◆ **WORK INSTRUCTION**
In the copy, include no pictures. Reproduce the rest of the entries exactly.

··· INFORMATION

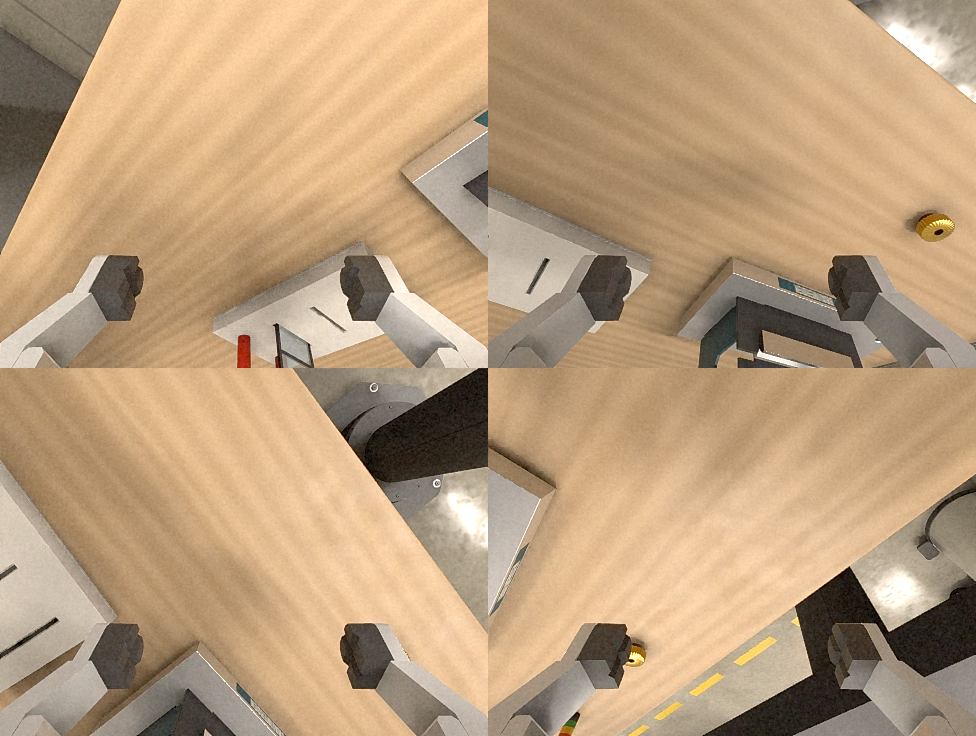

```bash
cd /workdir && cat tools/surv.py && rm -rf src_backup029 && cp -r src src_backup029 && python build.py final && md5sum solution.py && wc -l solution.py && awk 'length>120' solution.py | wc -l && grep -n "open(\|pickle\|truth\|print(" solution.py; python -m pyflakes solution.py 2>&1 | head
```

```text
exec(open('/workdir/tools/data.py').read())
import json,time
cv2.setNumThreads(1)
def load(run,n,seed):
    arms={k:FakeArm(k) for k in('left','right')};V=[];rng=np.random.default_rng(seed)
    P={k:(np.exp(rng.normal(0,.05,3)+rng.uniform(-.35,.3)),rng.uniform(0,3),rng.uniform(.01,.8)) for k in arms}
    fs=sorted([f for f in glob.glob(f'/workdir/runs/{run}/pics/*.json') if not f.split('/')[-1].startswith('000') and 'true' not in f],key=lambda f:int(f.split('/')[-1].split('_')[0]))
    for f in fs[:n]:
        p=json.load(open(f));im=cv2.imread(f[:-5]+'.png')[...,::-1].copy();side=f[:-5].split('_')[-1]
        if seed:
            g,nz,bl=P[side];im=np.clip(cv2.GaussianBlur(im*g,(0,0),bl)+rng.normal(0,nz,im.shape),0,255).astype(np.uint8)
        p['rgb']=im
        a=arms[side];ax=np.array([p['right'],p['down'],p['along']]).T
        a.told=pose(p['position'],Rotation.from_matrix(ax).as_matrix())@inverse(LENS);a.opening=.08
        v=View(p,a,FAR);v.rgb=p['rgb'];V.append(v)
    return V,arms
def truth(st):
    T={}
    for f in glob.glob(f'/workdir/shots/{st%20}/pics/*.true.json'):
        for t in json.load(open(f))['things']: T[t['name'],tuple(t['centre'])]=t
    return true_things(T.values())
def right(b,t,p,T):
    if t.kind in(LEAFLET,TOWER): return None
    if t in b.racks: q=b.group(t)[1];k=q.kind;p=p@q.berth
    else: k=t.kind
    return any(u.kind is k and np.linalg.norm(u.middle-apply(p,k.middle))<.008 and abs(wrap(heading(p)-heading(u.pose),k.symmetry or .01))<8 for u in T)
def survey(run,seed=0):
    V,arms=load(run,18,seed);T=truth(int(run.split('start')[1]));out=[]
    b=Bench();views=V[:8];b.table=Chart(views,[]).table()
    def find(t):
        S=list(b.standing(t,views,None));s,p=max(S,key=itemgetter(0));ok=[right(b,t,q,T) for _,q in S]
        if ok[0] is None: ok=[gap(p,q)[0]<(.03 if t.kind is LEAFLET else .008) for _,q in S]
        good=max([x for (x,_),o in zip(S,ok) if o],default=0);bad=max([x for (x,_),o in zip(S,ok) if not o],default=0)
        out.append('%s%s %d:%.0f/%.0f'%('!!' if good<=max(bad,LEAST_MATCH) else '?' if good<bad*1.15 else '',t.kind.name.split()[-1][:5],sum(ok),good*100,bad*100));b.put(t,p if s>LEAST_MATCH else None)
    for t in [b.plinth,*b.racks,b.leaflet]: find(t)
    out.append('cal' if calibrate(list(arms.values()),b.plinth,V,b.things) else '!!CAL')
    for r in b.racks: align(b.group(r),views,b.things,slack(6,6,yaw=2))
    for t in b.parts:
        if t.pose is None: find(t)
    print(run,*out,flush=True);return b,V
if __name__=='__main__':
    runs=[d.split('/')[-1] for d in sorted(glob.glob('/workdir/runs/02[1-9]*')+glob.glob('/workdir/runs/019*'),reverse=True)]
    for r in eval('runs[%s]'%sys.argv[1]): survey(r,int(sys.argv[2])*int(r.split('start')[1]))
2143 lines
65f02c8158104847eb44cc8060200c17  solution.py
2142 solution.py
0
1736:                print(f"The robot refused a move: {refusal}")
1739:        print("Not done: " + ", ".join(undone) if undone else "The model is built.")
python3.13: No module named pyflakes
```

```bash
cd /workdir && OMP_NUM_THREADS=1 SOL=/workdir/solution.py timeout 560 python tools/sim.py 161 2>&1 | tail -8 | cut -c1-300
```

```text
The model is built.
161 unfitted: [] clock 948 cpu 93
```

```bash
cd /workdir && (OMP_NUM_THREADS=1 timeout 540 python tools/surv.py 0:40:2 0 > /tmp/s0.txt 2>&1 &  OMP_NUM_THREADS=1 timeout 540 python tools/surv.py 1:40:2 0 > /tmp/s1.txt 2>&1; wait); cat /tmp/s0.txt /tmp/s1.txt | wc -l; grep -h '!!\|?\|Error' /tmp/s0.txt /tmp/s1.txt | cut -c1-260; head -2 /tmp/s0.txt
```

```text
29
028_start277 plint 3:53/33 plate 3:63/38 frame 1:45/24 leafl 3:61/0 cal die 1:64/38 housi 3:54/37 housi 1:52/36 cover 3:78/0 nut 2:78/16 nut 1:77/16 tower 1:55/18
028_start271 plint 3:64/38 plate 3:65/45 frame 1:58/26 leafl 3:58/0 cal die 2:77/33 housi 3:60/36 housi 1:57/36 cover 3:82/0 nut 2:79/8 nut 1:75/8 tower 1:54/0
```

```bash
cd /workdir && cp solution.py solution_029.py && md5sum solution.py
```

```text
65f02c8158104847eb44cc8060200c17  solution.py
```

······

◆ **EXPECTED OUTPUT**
```bash
cd /workdir && cat tools/surv.py && rm -rf src_backup029 && cp -r src src_backup029 && python build.py final && md5sum solution.py && wc -l solution.py && awk 'length>120' solution.py | wc -l && grep -n "open(\|pickle\|truth\|print(" solution.py; python -m pyflakes solution.py 2>&1 | head
```

```text
exec(open('/workdir/tools/data.py').read())
import json,time
cv2.setNumThreads(1)
def load(run,n,seed):
    arms={k:FakeArm(k) for k in('left','right')};V=[];rng=np.random.default_rng(seed)
    P={k:(np.exp(rng.normal(0,.05,3)+rng.uniform(-.35,.3)),rng.uniform(0,3),rng.uniform(.01,.8)) for k in arms}
    fs=sorted([f for f in glob.glob(f'/workdir/runs/{run}/pics/*.json') if not f.split('/')[-1].startswith('000') and 'true' not in f],key=lambda f:int(f.split('/')[-1].split('_')[0]))
    for f in fs[:n]:
        p=json.load(open(f));im=cv2.imread(f[:-5]+'.png')[...,::-1].copy();side=f[:-5].split('_')[-1]
        if seed:
            g,nz,bl=P[side];im=np.clip(cv2.GaussianBlur(im*g,(0,0),bl)+rng.normal(0,nz,im.shape),0,255).astype(np.uint8)
        p['rgb']=im
        a=arms[side];ax=np.array([p['right'],p['down'],p['along']]).T
        a.told=pose(p['position'],Rotation.from_matrix(ax).as_matrix())@inverse(LENS);a.opening=.08
        v=View(p,a,FAR);v.rgb=p['rgb'];V.append(v)
    return V,arms
def truth(st):
    T={}
    for f in glob.glob(f'/workdir/shots/{st%20}/pics/*.true.json'):
        for t in json.load(open(f))['things']: T[t['name'],tuple(t['centre'])]=t
    return true_things(T.values())
def right(b,t,p,T):
    if t.kind in(LEAFLET,TOWER): return None
    if t in b.racks: q=b.group(t)[1];k=q.kind;p=p@q.berth
    else: k=t.kind
    return any(u.kind is k and np.linalg.norm(u.middle-apply(p,k.middle))<.008 and abs(wrap(heading(p)-heading(u.pose),k.symmetry or .01))<8 for u in T)
def survey(run,seed=0):
    V,arms=load(run,18,seed);T=truth(int(run.split('start')[1]));out=[]
    b=Bench();views=V[:8];b.table=Chart(views,[]).table()
    def find(t):
        S=list(b.standing(t,views,None));s,p=max(S,key=itemgetter(0));ok=[right(b,t,q,T) for _,q in S]
        if ok[0] is None: ok=[gap(p,q)[0]<(.03 if t.kind is LEAFLET else .008) for _,q in S]
        good=max([x for (x,_),o in zip(S,ok) if o],default=0);bad=max([x for (x,_),o in zip(S,ok) if not o],default=0)
        out.append('%s%s %d:%.0f/%.0f'%('!!' if good<=max(bad,LEAST_MATCH) else '?' if good<bad*1.15 else '',t.kind.name.split()[-1][:5],sum(ok),good*100,bad*100));b.put(t,p if s>LEAST_MATCH else None)
    for t in [b.plinth,*b.racks,b.leaflet]: find(t)
    out.append('cal' if calibrate(list(arms.values()),b.plinth,V,b.things) else '!!CAL')
    for r in b.racks: align(b.group(r),views,b.things,slack(6,6,yaw=2))
    for t in b.parts:
        if t.pose is None: find(t)
    print(run,*out,flush=True);return b,V
if __name__=='__main__':
    runs=[d.split('/')[-1] for d in sorted(glob.glob('/workdir/runs/02[1-9]*')+glob.glob('/workdir/runs/019*'),reverse=True)]
    for r in eval('runs[%s]'%sys.argv[1]): survey(r,int(sys.argv[2])*int(r.split('start')[1]))
2143 lines
65f02c8158104847eb44cc8060200c17  solution.py
2142 solution.py
0
1736:                print(f"The robot refused a move: {refusal}")
1739:        print("Not done: " + ", ".join(undone) if undone else "The model is built.")
python3.13: No module named pyflakes
```

```bash
cd /workdir && OMP_NUM_THREADS=1 SOL=/workdir/solution.py timeout 560 python tools/sim.py 161 2>&1 | tail -8 | cut -c1-300
```

```text
The model is built.
161 unfitted: [] clock 948 cpu 93
```

```bash
cd /workdir && (OMP_NUM_THREADS=1 timeout 540 python tools/surv.py 0:40:2 0 > /tmp/s0.txt 2>&1 &  OMP_NUM_THREADS=1 timeout 540 python tools/surv.py 1:40:2 0 > /tmp/s1.txt 2>&1; wait); cat /tmp/s0.txt /tmp/s1.txt | wc -l; grep -h '!!\|?\|Error' /tmp/s0.txt /tmp/s1.txt | cut -c1-260; head -2 /tmp/s0.txt
```

```text
29
028_start277 plint 3:53/33 plate 3:63/38 frame 1:45/24 leafl 3:61/0 cal die 1:64/38 housi 3:54/37 housi 1:52/36 cover 3:78/0 nut 2:78/16 nut 1:77/16 tower 1:55/18
028_start271 plint 3:64/38 plate 3:65/45 frame 1:58/26 leafl 3:58/0 cal die 2:77/33 housi 3:60/36 housi 1:57/36 cover 3:82/0 nut 2:79/8 nut 1:75/8 tower 1:54/0
```

```bash
cd /workdir && cp solution.py solution_029.py && md5sum solution.py
```

```text
65f02c8158104847eb44cc8060200c17  solution.py
```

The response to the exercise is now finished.